Americanah Audiobook Free

Americanah Audiobook Free is an amazing novel. It’s the story of Ifemelu, a young Nigerian woman who leaves her country to go to America. Eventually, she becomes disillusioned with that country and moves back home. Then, she finds herself in London for graduate school, not long before the 9/11 terrorist attacks. She falls in love with a man named Obinze, but their relationship is tested when he returns to Nigeria to see his dying father.

Have you heard of Chimamanda Ngozi Adichie? She’s an amazing writer who has written two novels. The first was Purple Hibiscus published in 2003 which won the Commonwealth Writers’ Prize for Best First Book. Her second novel, Half of a Yellow Sun, was published in 2006 and was awarded the Orange Broadband Prize for Fiction. Americanah is her third novel, co-written with Taiye Selasi.

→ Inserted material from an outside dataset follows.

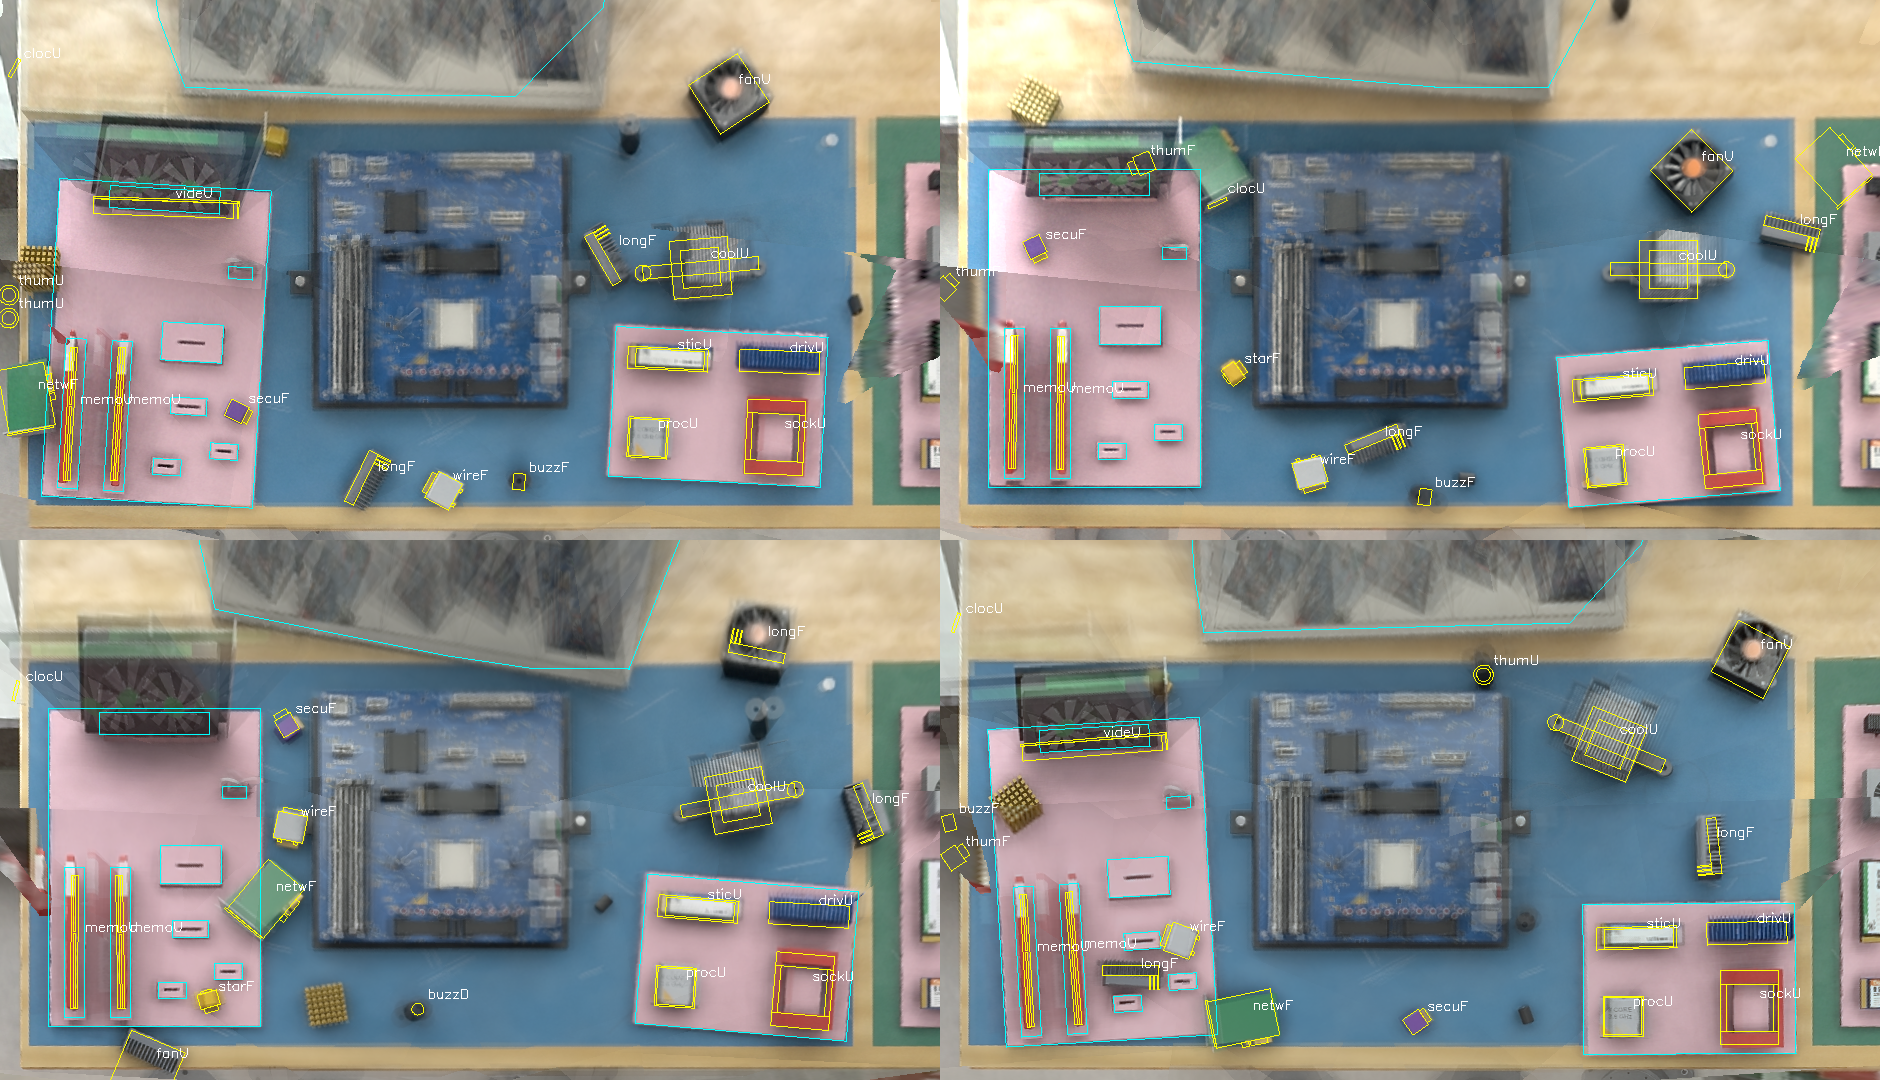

Americanah is a powerful novel that explores racial identity, immigration, and the African diaspora through a uniquely feminist lens. The author alternately employs a third-person omniscient point of view and first-person narration to trace the narrator’s journey from Nigeria to America and back again.

Table of Contents

Americanah Audiobook Free Download Details

Below are the details for Americanah Audiobook Download Full:

  • AudioBook Title: Americanah AudioBook
  • Author: Chimamanda Ngozi Adichie
  • Narrated by: Adjoa Andoh
  • Published: May 14, 2013
  • Goodreads Link: Americanah by Chimamanda Ngozi Adichie
  • Formats: MP3
  • Length: 17 hrs and 28 mins
  • Size: 200 MB
  • Genre: Fiction, Novels, Cultural, Africa, Contemporary, Feminism, Literary Fiction, Western Africa, Nigeria, Romance
  • Language: English
  • File Status: Available
  • Price: $0

Americanah by Chimamanda Ngozi Adichie Summary

NATIONAL BESTSELLER • From the award-winning author of We Should All Be Feminists and Half of a Yellow Sun—the story of two Nigerians making their way in the U.S. and the UK, raising universal questions of race, belonging, the overseas experience for the African diaspora, and the search for identity and a home.

Ifemelu and Obinze are young and in love when they depart military-ruled Nigeria for the West. Beautiful, self-assured Ifemelu heads for America, where despite her academic success, she is forced to grapple with what it means to be black for the first time.

Quiet, thoughtful Obinze had hoped to join her, but with post-9/11 America closed to him, he instead plunges into a dangerous, undocumented life in London. Fifteen years later, they reunite in a newly democratic Nigeria and reignite their passion—for each other and for their homeland.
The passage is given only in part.